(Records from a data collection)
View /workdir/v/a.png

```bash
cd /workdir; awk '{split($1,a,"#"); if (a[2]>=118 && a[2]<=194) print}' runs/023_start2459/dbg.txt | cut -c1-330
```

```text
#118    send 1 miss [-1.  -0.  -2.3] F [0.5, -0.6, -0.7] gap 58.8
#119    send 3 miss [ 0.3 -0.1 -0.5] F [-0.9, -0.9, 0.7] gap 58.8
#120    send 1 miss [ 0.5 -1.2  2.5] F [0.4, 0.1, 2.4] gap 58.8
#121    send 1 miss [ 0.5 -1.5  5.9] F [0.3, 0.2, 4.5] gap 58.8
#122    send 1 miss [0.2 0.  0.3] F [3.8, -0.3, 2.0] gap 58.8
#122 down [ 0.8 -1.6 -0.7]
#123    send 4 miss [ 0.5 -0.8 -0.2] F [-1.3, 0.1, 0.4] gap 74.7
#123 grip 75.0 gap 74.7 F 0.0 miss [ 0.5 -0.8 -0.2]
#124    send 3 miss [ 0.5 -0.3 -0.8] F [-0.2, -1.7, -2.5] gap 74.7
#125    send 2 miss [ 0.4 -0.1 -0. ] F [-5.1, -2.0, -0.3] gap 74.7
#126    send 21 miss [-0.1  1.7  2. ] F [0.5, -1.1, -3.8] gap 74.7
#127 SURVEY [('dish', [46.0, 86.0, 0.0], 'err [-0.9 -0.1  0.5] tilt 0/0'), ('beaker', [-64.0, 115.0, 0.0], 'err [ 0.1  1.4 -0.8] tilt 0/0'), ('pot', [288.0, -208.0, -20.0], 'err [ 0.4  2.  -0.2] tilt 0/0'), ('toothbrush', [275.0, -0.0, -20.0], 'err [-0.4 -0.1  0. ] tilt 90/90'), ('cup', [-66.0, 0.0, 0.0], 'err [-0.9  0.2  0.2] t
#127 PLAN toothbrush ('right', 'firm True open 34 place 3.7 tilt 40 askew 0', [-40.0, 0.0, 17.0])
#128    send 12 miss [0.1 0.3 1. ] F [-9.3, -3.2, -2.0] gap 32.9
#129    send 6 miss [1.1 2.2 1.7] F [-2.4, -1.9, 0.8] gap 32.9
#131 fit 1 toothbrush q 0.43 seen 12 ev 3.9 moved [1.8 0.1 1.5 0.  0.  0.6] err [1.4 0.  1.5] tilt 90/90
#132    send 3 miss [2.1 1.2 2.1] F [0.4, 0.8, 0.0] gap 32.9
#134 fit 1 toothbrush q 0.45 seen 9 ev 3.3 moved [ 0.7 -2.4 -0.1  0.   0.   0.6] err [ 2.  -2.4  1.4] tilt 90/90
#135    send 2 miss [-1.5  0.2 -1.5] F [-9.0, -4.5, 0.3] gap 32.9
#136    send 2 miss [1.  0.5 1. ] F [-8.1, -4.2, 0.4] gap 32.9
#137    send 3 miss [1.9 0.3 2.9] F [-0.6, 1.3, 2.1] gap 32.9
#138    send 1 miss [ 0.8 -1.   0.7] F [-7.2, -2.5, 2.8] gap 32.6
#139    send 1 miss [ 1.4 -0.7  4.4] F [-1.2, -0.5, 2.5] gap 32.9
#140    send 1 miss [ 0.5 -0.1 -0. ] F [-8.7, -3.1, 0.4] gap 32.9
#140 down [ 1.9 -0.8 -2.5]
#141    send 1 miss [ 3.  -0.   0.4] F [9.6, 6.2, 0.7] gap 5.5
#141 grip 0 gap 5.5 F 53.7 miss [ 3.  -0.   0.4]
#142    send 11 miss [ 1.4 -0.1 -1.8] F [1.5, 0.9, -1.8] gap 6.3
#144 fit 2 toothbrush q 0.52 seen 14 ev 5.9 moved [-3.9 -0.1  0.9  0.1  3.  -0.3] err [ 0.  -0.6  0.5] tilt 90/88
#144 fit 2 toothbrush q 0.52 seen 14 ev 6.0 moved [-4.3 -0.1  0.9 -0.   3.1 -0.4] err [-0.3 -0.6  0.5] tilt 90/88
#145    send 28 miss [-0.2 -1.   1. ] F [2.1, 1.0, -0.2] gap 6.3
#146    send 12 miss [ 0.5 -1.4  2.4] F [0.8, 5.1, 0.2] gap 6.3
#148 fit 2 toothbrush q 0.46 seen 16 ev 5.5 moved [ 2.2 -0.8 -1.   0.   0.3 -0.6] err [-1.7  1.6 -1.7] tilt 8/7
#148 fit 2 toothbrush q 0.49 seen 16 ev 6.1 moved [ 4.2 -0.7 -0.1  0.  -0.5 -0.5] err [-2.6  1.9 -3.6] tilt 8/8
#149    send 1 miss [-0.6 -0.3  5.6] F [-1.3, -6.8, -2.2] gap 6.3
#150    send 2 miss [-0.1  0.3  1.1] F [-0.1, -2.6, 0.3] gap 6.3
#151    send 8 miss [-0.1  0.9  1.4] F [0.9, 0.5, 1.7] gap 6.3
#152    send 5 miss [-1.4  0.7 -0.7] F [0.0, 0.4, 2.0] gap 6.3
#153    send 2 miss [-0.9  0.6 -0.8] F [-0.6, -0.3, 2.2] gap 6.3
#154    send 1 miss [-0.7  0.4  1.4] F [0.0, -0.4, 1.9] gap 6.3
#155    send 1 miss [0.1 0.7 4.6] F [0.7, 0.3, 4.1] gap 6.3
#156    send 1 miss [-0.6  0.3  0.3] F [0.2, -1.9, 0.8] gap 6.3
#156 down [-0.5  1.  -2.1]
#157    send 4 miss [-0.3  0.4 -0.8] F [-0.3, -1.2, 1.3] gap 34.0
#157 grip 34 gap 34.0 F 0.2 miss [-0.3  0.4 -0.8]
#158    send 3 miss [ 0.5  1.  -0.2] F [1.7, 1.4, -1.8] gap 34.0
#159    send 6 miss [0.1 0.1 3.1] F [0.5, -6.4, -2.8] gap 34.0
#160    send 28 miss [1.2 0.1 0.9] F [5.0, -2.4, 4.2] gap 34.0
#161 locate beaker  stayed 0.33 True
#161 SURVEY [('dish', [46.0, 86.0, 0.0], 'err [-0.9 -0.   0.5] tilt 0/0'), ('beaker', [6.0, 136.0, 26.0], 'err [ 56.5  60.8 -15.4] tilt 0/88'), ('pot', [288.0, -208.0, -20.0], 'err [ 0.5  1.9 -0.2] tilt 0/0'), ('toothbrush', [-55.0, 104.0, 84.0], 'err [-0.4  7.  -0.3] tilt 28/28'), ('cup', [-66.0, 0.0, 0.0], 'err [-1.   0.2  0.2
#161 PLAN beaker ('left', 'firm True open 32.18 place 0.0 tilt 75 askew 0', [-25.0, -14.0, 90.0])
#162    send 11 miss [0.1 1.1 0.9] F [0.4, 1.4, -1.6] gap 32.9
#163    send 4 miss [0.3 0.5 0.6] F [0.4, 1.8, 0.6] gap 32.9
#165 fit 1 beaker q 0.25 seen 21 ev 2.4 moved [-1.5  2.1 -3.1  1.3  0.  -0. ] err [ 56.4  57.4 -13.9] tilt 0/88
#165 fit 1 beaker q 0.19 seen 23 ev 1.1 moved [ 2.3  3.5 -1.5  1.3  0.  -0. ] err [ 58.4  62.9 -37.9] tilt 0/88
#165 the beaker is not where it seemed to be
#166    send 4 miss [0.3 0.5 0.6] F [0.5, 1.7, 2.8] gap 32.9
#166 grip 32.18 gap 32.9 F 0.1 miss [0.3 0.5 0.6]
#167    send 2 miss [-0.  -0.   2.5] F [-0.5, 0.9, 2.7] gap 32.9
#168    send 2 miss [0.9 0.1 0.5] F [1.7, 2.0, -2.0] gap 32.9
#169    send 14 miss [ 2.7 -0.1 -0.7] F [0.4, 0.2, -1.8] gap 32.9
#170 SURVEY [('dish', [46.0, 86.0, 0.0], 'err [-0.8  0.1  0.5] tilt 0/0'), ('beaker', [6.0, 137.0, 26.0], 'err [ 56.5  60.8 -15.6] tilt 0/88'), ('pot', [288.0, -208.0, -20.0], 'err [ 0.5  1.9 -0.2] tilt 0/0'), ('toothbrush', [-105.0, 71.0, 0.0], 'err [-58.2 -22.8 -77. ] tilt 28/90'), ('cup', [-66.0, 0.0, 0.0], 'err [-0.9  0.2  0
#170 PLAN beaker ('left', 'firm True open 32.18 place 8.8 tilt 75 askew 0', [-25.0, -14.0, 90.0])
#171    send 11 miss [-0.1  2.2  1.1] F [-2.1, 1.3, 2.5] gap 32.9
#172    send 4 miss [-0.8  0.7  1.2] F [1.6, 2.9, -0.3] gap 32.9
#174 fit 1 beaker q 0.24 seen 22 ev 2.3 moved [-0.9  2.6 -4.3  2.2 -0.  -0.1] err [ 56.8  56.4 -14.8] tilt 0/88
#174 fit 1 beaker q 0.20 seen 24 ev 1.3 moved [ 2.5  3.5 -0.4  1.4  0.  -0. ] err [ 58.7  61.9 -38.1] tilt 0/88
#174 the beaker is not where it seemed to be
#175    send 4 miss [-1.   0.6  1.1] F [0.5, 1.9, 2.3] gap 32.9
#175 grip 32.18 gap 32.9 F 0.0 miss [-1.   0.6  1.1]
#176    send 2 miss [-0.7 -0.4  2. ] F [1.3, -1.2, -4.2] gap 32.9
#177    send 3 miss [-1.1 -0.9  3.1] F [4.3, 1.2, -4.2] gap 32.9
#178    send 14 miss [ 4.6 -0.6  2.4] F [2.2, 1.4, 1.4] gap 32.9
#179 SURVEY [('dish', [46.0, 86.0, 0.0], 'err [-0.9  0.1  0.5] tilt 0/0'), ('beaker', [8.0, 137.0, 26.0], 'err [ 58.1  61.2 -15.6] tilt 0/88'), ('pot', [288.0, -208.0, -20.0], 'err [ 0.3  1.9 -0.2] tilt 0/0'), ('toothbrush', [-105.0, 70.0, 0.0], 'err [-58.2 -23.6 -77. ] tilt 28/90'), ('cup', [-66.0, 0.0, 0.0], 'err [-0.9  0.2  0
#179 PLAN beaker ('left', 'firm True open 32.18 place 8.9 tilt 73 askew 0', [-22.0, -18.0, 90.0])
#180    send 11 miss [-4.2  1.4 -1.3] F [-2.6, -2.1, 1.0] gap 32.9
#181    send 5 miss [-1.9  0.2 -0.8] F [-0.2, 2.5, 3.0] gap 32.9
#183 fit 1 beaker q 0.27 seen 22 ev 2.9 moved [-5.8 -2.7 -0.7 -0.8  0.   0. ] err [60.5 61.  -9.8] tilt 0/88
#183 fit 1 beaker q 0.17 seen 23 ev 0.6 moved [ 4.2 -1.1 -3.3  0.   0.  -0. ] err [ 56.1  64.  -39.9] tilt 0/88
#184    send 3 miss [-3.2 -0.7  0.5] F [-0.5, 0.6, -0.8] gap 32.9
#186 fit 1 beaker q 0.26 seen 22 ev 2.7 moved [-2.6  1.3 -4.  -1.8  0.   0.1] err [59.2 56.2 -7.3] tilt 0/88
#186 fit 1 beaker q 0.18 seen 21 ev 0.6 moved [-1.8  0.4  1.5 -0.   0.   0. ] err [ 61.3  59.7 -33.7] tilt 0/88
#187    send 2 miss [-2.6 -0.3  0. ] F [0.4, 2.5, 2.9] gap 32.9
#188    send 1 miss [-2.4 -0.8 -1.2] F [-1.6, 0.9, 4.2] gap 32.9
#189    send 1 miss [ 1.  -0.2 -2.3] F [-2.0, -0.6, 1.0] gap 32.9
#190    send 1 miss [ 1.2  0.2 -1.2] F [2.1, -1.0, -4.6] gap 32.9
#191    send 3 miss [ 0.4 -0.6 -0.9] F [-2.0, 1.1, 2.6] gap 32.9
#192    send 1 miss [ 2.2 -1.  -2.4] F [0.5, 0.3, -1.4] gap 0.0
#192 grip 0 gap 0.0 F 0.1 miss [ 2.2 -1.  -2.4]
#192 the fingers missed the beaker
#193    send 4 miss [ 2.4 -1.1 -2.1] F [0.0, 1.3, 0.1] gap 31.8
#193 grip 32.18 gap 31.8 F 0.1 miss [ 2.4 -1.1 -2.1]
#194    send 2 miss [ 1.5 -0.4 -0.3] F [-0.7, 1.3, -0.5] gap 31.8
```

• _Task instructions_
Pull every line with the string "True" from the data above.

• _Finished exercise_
#127 PLAN toothbrush ('right', 'firm True open 34 place 3.7 tilt 40 askew 0', [-40.0, 0.0, 17.0])
#161 locate beaker  stayed 0.33 True
#161 PLAN beaker ('left', 'firm True open 32.18 place 0.0 tilt 75 askew 0', [-25.0, -14.0, 90.0])
#170 PLAN beaker ('left', 'firm True open 32.18 place 8.8 tilt 75 askew 0', [-25.0, -14.0, 90.0])
#179 PLAN beaker ('left', 'firm True open 32.18 place 8.9 tilt 73 askew 0', [-22.0, -18.0, 90.0])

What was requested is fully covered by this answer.